凛として時雨 @ SHIBUYA-AX

凛として時雨 @ SHIBUYA-AX
凛として時雨 @ SHIBUYA-AX
凛として時雨 @ SHIBUYA-AX
凛として時雨 @ SHIBUYA-AX
5月13日にリリースされたばかりのニュー・アルバム『just A moment』のリリース・ツアー、『last A moment』の初日、SHIBUYA-AX。
初日なので、セットリストとか、どの曲をやったとか、具体的なことは書けませんが、当然ニュー・アルバムの曲もいっぱいやってくれました。で。これ初日? ファイナルじゃないの? と言いたくなるような、とにかく濃密な約1時間半でした。

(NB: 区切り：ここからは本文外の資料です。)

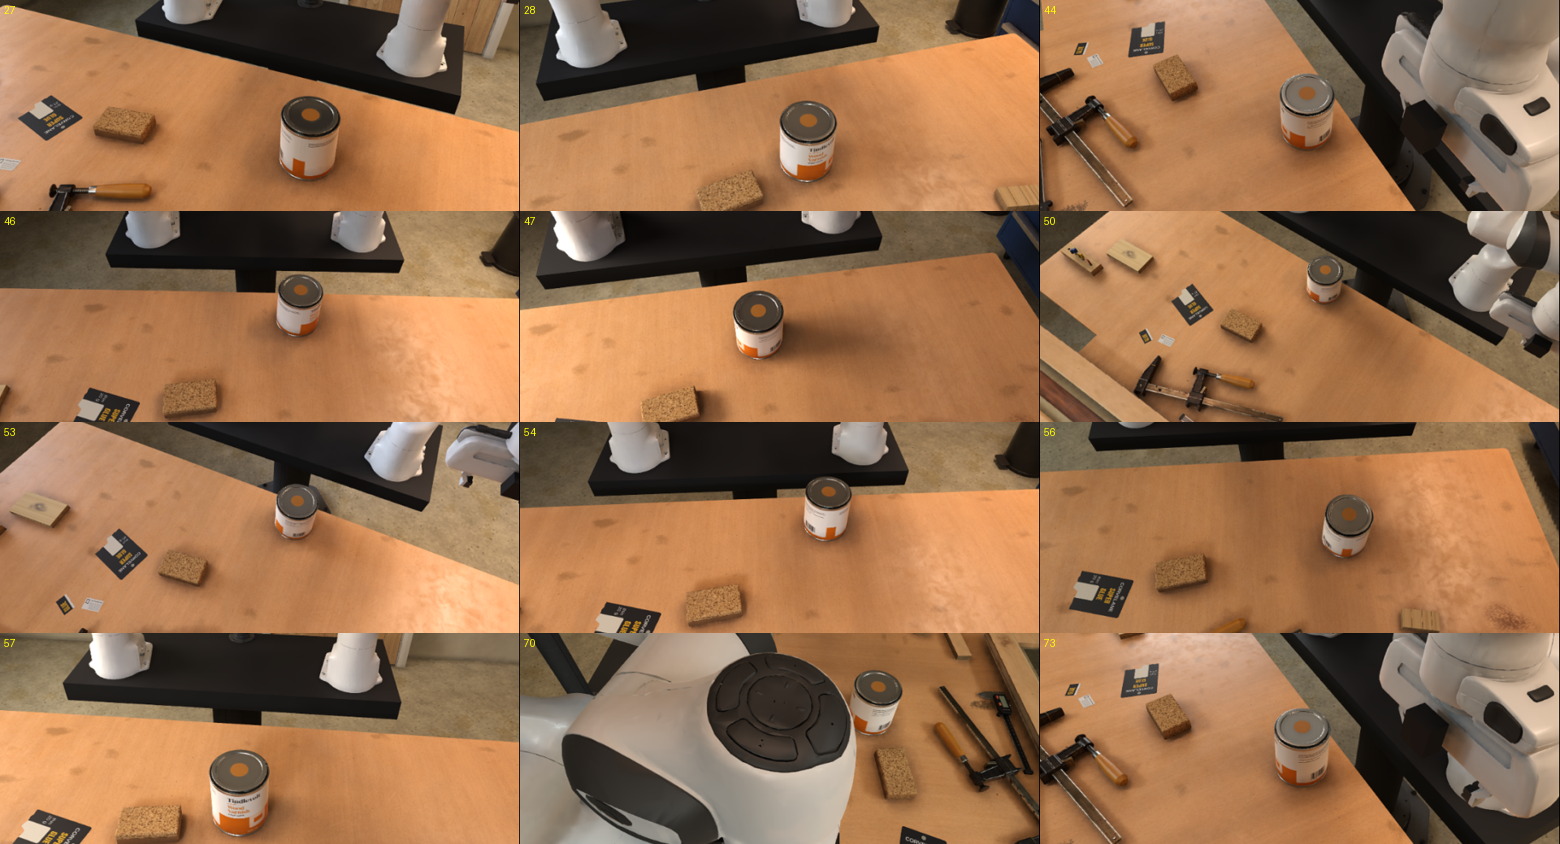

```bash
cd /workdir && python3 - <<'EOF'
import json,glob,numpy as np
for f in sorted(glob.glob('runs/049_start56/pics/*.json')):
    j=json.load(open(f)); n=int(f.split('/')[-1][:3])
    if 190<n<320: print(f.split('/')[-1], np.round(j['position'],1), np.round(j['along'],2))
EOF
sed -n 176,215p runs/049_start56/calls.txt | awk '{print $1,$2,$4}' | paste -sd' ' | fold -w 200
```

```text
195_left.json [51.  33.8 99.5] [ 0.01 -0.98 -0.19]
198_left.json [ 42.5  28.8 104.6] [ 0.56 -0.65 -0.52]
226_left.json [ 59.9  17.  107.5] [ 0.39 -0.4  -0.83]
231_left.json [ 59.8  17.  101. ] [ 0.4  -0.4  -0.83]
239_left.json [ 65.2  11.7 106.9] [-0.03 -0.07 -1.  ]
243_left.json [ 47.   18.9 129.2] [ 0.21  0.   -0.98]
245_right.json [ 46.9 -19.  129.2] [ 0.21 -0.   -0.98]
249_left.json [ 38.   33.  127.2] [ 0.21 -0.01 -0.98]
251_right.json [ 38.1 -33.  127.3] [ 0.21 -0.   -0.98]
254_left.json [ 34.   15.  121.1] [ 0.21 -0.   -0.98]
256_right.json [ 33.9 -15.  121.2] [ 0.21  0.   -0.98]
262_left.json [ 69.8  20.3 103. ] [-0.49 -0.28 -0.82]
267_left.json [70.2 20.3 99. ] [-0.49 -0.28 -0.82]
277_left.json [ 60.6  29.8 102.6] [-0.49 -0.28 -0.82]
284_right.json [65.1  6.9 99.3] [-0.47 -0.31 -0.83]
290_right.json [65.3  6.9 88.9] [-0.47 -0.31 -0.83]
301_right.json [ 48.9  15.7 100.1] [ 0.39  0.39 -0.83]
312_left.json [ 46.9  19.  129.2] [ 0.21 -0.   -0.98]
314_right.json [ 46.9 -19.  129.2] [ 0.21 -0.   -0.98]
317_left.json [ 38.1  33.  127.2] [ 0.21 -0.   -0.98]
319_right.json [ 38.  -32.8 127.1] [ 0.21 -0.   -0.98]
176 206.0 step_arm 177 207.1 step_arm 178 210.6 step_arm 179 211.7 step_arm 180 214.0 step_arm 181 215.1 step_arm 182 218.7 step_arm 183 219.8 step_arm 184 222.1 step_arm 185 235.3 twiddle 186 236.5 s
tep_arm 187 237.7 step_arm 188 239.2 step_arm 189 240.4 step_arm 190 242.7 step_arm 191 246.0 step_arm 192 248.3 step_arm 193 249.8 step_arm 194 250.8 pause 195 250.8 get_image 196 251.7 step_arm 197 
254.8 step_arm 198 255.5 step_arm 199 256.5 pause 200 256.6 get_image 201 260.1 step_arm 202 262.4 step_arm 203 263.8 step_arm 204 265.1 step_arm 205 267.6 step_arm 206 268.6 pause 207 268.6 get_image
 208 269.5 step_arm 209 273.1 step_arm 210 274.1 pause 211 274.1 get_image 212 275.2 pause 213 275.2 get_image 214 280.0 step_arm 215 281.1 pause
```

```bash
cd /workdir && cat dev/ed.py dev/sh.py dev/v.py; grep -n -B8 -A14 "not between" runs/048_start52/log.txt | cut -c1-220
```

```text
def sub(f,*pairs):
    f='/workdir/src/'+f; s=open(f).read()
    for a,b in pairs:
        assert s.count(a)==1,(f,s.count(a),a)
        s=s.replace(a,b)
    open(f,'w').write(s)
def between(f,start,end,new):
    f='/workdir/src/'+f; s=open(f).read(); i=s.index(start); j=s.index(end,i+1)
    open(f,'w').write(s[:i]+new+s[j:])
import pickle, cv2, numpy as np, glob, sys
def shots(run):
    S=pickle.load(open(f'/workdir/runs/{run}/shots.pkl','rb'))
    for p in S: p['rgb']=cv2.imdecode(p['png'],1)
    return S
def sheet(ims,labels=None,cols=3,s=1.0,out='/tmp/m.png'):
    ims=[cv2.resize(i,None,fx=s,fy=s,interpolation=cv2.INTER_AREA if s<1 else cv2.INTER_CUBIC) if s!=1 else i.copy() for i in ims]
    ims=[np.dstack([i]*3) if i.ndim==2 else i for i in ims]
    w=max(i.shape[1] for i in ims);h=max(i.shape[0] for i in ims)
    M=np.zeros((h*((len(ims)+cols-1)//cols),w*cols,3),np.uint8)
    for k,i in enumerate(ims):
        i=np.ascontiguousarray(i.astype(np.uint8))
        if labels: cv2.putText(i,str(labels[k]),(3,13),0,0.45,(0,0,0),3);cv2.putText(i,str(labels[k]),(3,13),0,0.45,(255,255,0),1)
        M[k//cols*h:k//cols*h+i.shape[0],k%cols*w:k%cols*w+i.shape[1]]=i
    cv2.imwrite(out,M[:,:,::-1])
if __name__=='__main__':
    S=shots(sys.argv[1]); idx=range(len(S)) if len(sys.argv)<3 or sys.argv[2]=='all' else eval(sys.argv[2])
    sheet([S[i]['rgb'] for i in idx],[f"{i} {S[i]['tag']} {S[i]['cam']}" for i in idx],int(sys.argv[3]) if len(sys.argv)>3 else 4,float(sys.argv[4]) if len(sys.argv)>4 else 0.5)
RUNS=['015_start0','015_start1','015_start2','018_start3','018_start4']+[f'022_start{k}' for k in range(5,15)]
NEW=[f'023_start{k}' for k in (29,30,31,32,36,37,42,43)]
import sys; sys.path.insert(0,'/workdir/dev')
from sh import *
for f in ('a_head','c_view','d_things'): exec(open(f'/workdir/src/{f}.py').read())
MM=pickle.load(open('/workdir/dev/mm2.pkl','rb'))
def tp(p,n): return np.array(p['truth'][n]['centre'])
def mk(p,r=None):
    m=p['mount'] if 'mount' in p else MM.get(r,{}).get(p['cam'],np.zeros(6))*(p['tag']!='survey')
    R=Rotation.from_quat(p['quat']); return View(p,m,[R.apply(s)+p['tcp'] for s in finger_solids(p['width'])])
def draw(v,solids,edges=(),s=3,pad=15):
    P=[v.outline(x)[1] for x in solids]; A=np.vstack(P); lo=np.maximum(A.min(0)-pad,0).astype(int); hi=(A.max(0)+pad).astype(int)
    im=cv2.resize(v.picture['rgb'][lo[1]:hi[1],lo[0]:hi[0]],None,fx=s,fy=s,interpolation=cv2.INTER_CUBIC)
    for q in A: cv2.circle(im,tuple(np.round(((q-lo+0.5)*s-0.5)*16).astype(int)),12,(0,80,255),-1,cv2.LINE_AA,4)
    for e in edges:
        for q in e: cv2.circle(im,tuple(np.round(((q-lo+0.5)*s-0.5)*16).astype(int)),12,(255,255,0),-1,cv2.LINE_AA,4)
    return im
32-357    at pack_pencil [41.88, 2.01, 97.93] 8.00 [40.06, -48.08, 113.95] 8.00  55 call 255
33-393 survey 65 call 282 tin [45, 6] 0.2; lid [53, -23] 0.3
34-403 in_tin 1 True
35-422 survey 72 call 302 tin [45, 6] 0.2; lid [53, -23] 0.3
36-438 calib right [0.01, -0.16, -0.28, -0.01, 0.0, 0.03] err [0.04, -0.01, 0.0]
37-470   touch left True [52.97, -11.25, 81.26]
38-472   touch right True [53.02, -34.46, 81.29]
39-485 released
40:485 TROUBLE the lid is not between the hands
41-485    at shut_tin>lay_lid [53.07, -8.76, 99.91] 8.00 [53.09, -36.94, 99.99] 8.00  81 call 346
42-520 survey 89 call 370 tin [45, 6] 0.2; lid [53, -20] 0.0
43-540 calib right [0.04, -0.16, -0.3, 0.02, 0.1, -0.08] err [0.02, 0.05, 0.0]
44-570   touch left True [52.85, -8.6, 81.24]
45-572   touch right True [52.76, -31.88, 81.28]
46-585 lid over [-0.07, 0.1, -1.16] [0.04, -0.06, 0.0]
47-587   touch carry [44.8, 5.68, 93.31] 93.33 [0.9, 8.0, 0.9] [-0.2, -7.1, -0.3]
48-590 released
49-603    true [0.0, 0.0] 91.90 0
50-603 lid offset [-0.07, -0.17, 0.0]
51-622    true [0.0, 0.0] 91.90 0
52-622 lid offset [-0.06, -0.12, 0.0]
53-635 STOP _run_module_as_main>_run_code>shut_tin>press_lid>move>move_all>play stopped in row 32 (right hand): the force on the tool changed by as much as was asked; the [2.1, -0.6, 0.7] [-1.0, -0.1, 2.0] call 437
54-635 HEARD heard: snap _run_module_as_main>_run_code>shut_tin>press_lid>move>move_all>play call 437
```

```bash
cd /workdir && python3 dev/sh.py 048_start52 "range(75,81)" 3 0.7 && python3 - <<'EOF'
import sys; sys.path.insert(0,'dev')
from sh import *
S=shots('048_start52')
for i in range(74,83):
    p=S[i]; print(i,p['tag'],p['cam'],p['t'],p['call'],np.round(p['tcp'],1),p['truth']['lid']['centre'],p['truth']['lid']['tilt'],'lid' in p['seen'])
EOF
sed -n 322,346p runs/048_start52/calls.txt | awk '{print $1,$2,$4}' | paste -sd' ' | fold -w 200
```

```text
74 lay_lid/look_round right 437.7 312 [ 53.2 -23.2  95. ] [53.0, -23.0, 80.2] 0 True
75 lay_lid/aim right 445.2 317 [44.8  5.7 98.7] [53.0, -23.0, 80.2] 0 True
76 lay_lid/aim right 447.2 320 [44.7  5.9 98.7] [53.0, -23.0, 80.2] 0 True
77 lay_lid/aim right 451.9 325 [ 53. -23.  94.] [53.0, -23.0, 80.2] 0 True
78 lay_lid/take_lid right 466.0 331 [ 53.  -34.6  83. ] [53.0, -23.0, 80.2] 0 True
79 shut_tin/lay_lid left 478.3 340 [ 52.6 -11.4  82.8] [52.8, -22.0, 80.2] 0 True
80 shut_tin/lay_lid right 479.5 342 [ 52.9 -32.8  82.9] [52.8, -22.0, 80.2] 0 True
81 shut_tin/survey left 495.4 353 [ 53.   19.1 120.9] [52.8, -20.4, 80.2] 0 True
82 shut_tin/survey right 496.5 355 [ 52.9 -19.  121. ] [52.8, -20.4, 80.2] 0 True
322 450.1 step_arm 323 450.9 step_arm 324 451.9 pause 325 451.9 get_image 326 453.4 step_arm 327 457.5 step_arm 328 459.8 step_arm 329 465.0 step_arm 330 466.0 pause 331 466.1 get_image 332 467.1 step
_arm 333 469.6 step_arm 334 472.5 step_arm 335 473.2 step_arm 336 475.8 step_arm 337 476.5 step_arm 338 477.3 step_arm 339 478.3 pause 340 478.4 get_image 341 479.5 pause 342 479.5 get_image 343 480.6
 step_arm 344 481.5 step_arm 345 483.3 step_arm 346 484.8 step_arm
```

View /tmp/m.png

で。その約1時間半のうち、1時間15分が経ったくらいの段階で、自分がずうっと同じことを考えながら、このライブを観ていることに気付いた。
「これ、どこをどう変えれば、もうちょっとこう、普通になるんだろう?」ということを、だ。
例えば、あの、二人揃って細くてカン高い、TKと345のボーカル。あれが、あんなに細くも高くもなくて、歌詞が聴き取れるような歌い方だったら、「ああ、なるほど」と思えるんだろうか、とか。
あるいは、曲構成。あの、イントロとAメロとBメロとサビ、どこがどれなのか皆目見当のつかない曲展開じゃなくて、Aメロはこのコード進行、だからBメロはこんなコード進行……というふうに、ロックやポップスの定型に沿った形になっていれば、もうちょっと安心して聴けるのかな、とか。
もしくは、リズム。「速い!」とか「遅い!」とか「タテ!」とか「ヨコ!」とか「裏打ち!」みたいなのが、もっとはっきりした、そんなプレイをしてくれるバンドなら、「ああ、ヘヴィ・ロック30%にエモ70%ね」みたいに、納得しながら観ていられるんだろうか、とか。

要はですね。何なのかさっぱりわからないのだ。エモ、メロディック・パンク、ラウド、ヘヴィ・ロック、ハードコア、ミクスチャー、その他もろもろの「今存在する、バンド編成による激しい音」のフォーマットの、どれでもないのだ。どれからも逸脱しているのだ。「どれでもないけどすべてでもある」みたいな話じゃない。明らかに、どれでもない。
って、別に今初めてこのバンドを観たわけでも聴いたわけでもないが、観るたびに、聴くたびに、いつも同じことを思ってしまう。つまり、「なんなんだ? これ」と。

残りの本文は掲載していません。